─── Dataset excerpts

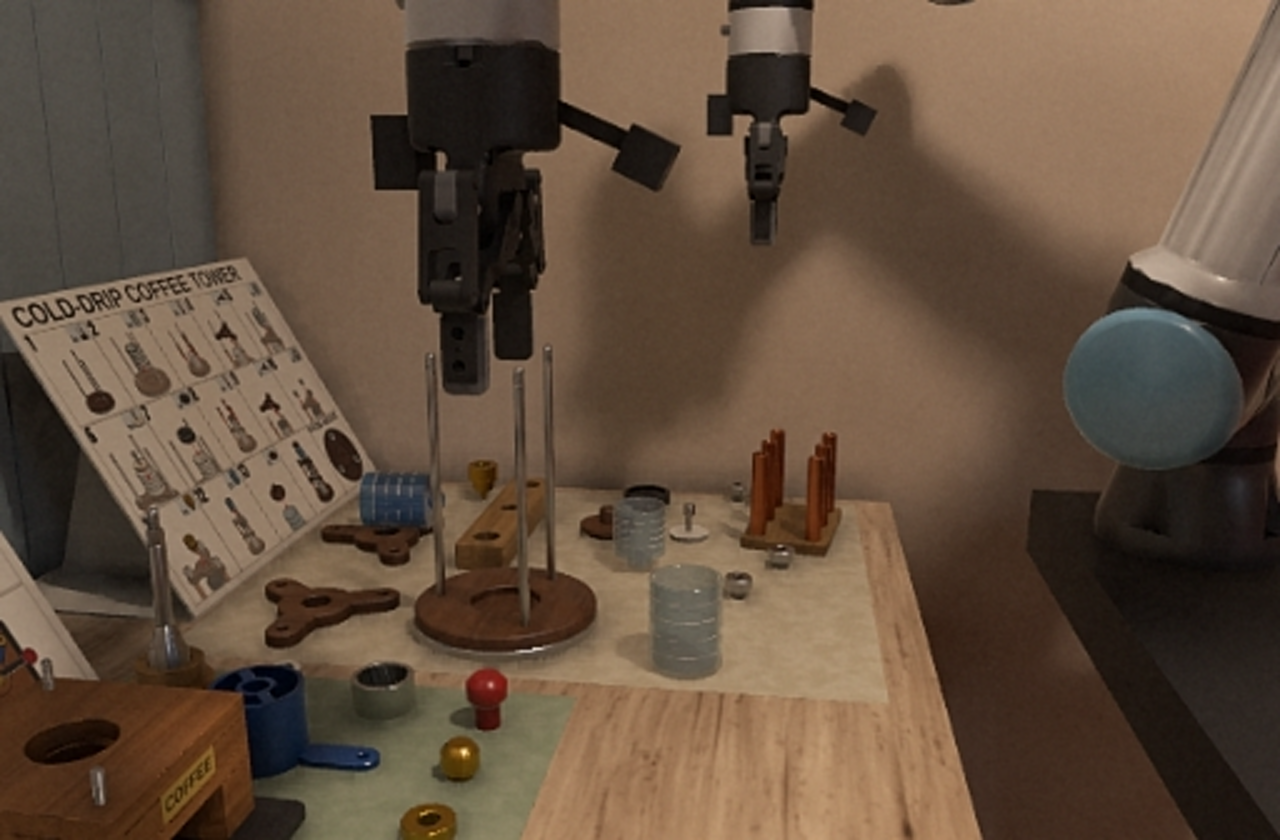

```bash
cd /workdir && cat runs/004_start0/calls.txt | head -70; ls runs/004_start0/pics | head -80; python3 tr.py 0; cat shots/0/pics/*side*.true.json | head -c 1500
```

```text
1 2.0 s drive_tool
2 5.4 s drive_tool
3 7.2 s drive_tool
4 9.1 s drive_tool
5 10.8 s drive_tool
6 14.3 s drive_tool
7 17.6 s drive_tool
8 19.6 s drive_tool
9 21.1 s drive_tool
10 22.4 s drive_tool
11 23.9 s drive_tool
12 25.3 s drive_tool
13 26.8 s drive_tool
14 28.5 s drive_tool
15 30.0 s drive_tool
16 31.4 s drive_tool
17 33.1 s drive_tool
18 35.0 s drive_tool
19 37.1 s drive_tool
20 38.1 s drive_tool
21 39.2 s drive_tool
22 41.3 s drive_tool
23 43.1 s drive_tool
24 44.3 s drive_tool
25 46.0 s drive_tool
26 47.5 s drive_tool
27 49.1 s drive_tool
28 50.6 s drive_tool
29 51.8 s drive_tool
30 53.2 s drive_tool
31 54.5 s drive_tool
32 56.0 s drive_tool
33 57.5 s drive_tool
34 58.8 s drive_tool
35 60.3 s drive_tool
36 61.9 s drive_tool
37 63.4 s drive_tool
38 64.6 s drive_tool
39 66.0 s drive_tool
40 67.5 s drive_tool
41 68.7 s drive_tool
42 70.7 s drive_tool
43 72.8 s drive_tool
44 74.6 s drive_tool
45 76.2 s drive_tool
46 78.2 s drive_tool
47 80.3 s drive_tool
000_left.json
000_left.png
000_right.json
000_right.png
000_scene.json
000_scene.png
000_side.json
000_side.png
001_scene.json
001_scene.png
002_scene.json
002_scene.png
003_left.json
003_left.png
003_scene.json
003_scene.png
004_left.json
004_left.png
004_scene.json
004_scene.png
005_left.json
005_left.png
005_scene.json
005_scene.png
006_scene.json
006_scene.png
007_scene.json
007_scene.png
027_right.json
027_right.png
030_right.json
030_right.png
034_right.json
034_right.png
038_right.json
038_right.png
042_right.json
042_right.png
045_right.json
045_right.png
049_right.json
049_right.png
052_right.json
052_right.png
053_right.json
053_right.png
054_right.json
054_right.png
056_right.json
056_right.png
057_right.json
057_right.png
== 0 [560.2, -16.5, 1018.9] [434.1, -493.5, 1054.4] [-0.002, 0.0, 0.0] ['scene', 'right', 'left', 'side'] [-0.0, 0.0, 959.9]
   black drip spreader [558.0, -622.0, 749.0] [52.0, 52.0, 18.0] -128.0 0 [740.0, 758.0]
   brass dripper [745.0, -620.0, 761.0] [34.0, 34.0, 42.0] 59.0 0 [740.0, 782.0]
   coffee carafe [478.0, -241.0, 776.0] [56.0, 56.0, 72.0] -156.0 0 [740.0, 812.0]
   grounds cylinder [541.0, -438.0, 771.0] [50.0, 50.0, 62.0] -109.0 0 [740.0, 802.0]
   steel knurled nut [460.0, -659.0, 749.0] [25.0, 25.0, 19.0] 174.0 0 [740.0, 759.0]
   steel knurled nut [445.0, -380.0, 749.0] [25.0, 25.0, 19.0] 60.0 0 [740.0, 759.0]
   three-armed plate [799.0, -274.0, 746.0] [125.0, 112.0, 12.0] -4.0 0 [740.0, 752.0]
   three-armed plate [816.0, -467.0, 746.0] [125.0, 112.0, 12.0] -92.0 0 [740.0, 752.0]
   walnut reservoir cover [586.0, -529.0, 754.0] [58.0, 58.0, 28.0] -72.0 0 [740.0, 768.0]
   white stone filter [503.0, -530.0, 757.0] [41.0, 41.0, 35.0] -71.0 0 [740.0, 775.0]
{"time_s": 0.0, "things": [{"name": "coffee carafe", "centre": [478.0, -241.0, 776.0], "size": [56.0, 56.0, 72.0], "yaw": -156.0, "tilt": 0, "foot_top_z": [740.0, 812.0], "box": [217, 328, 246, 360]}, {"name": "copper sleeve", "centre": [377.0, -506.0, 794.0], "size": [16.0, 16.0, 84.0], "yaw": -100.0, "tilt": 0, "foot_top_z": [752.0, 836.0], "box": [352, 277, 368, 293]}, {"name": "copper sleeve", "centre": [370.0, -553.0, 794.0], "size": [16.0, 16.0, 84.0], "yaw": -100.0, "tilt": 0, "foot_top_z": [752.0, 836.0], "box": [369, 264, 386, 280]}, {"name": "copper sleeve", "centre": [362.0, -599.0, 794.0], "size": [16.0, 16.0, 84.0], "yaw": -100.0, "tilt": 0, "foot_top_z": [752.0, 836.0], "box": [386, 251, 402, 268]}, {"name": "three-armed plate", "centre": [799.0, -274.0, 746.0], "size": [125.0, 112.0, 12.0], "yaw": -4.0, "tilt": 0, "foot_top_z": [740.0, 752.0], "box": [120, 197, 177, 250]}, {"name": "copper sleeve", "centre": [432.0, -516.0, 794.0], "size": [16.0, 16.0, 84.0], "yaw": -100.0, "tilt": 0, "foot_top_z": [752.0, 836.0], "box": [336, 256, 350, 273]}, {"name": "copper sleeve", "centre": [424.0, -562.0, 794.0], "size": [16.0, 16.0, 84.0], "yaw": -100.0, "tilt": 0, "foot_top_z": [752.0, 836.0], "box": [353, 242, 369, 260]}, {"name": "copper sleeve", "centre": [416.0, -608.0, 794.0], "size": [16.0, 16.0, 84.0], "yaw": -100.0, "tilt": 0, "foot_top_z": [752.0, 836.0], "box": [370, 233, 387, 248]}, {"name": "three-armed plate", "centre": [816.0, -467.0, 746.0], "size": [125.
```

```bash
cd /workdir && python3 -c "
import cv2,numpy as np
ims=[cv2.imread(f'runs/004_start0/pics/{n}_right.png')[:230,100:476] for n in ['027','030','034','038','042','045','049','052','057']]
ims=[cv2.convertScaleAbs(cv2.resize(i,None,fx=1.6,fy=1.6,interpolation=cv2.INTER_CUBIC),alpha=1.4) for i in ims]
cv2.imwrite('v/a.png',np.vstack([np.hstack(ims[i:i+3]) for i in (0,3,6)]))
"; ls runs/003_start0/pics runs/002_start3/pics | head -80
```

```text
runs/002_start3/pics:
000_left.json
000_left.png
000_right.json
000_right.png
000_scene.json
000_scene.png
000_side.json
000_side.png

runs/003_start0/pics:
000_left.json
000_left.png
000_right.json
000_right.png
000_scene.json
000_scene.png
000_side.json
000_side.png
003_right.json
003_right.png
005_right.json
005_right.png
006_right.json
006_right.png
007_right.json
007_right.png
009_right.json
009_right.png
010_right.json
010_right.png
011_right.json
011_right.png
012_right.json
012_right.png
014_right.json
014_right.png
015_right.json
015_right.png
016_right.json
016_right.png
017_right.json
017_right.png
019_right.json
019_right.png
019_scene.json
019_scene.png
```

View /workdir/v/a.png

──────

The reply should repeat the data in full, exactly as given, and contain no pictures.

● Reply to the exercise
```bash
cd /workdir && cat runs/004_start0/calls.txt | head -70; ls runs/004_start0/pics | head -80; python3 tr.py 0; cat shots/0/pics/*side*.true.json | head -c 1500
```

```text
1 2.0 s drive_tool
2 5.4 s drive_tool
3 7.2 s drive_tool
4 9.1 s drive_tool
5 10.8 s drive_tool
6 14.3 s drive_tool
7 17.6 s drive_tool
8 19.6 s drive_tool
9 21.1 s drive_tool
10 22.4 s drive_tool
11 23.9 s drive_tool
12 25.3 s drive_tool
13 26.8 s drive_tool
14 28.5 s drive_tool
15 30.0 s drive_tool
16 31.4 s drive_tool
17 33.1 s drive_tool
18 35.0 s drive_tool
19 37.1 s drive_tool
20 38.1 s drive_tool
21 39.2 s drive_tool
22 41.3 s drive_tool
23 43.1 s drive_tool
24 44.3 s drive_tool
25 46.0 s drive_tool
26 47.5 s drive_tool
27 49.1 s drive_tool
28 50.6 s drive_tool
29 51.8 s drive_tool
30 53.2 s drive_tool
31 54.5 s drive_tool
32 56.0 s drive_tool
33 57.5 s drive_tool
34 58.8 s drive_tool
35 60.3 s drive_tool
36 61.9 s drive_tool
37 63.4 s drive_tool
38 64.6 s drive_tool
39 66.0 s drive_tool
40 67.5 s drive_tool
41 68.7 s drive_tool
42 70.7 s drive_tool
43 72.8 s drive_tool
44 74.6 s drive_tool
45 76.2 s drive_tool
46 78.2 s drive_tool
47 80.3 s drive_tool
000_left.json
000_left.png
000_right.json
000_right.png
000_scene.json
000_scene.png
000_side.json
000_side.png
001_scene.json
001_scene.png
002_scene.json
002_scene.png
003_left.json
003_left.png
003_scene.json
003_scene.png
004_left.json
004_left.png
004_scene.json
004_scene.png
005_left.json
005_left.png
005_scene.json
005_scene.png
006_scene.json
006_scene.png
007_scene.json
007_scene.png
027_right.json
027_right.png
030_right.json
030_right.png
034_right.json
034_right.png
038_right.json
038_right.png
042_right.json
042_right.png
045_right.json
045_right.png
049_right.json
049_right.png
052_right.json
052_right.png
053_right.json
053_right.png
054_right.json
054_right.png
056_right.json
056_right.png
057_right.json
057_right.png
== 0 [560.2, -16.5, 1018.9] [434.1, -493.5, 1054.4] [-0.002, 0.0, 0.0] ['scene', 'right', 'left', 'side'] [-0.0, 0.0, 959.9]
   black drip spreader [558.0, -622.0, 749.0] [52.0, 52.0, 18.0] -128.0 0 [740.0, 758.0]
   brass dripper [745.0, -620.0, 761.0] [34.0, 34.0, 42.0] 59.0 0 [740.0, 782.0]
   coffee carafe [478.0, -241.0, 776.0] [56.0, 56.0, 72.0] -156.0 0 [740.0, 812.0]
   grounds cylinder [541.0, -438.0, 771.0] [50.0, 50.0, 62.0] -109.0 0 [740.0, 802.0]
   steel knurled nut [460.0, -659.0, 749.0] [25.0, 25.0, 19.0] 174.0 0 [740.0, 759.0]
   steel knurled nut [445.0, -380.0, 749.0] [25.0, 25.0, 19.0] 60.0 0 [740.0, 759.0]
   three-armed plate [799.0, -274.0, 746.0] [125.0, 112.0, 12.0] -4.0 0 [740.0, 752.0]
   three-armed plate [816.0, -467.0, 746.0] [125.0, 112.0, 12.0] -92.0 0 [740.0, 752.0]
   walnut reservoir cover [586.0, -529.0, 754.0] [58.0, 58.0, 28.0] -72.0 0 [740.0, 768.0]
   white stone filter [503.0, -530.0, 757.0] [41.0, 41.0, 35.0] -71.0 0 [740.0, 775.0]
{"time_s": 0.0, "things": [{"name": "coffee carafe", "centre": [478.0, -241.0, 776.0], "size": [56.0, 56.0, 72.0], "yaw": -156.0, "tilt": 0, "foot_top_z": [740.0, 812.0], "box": [217, 328, 246, 360]}, {"name": "copper sleeve", "centre": [377.0, -506.0, 794.0], "size": [16.0, 16.0, 84.0], "yaw": -100.0, "tilt": 0, "foot_top_z": [752.0, 836.0], "box": [352, 277, 368, 293]}, {"name": "copper sleeve", "centre": [370.0, -553.0, 794.0], "size": [16.0, 16.0, 84.0], "yaw": -100.0, "tilt": 0, "foot_top_z": [752.0, 836.0], "box": [369, 264, 386, 280]}, {"name": "copper sleeve", "centre": [362.0, -599.0, 794.0], "size": [16.0, 16.0, 84.0], "yaw": -100.0, "tilt": 0, "foot_top_z": [752.0, 836.0], "box": [386, 251, 402, 268]}, {"name": "three-armed plate", "centre": [799.0, -274.0, 746.0], "size": [125.0, 112.0, 12.0], "yaw": -4.0, "tilt": 0, "foot_top_z": [740.0, 752.0], "box": [120, 197, 177, 250]}, {"name": "copper sleeve", "centre": [432.0, -516.0, 794.0], "size": [16.0, 16.0, 84.0], "yaw": -100.0, "tilt": 0, "foot_top_z": [752.0, 836.0], "box": [336, 256, 350, 273]}, {"name": "copper sleeve", "centre": [424.0, -562.0, 794.0], "size": [16.0, 16.0, 84.0], "yaw": -100.0, "tilt": 0, "foot_top_z": [752.0, 836.0], "box": [353, 242, 369, 260]}, {"name": "copper sleeve", "centre": [416.0, -608.0, 794.0], "size": [16.0, 16.0, 84.0], "yaw": -100.0, "tilt": 0, "foot_top_z": [752.0, 836.0], "box": [370, 233, 387, 248]}, {"name": "three-armed plate", "centre": [816.0, -467.0, 746.0], "size": [125.
```

```bash
cd /workdir && python3 -c "
import cv2,numpy as np
ims=[cv2.imread(f'runs/004_start0/pics/{n}_right.png')[:230,100:476] for n in ['027','030','034','038','042','045','049','052','057']]
ims=[cv2.convertScaleAbs(cv2.resize(i,None,fx=1.6,fy=1.6,interpolation=cv2.INTER_CUBIC),alpha=1.4) for i in ims]
cv2.imwrite('v/a.png',np.vstack([np.hstack(ims[i:i+3]) for i in (0,3,6)]))
"; ls runs/003_start0/pics runs/002_start3/pics | head -80
```

```text
runs/002_start3/pics:
000_left.json
000_left.png
000_right.json
000_right.png
000_scene.json
000_scene.png
000_side.json
000_side.png

runs/003_start0/pics:
000_left.json
000_left.png
000_right.json
000_right.png
000_scene.json
000_scene.png
000_side.json
000_side.png
003_right.json
003_right.png
005_right.json
005_right.png
006_right.json
006_right.png
007_right.json
007_right.png
009_right.json
009_right.png
010_right.json
010_right.png
011_right.json
011_right.png
012_right.json
012_right.png
014_right.json
014_right.png
015_right.json
015_right.png
016_right.json
016_right.png
017_right.json
017_right.png
019_right.json
019_right.png
019_scene.json
019_scene.png
```

View /workdir/v/a.png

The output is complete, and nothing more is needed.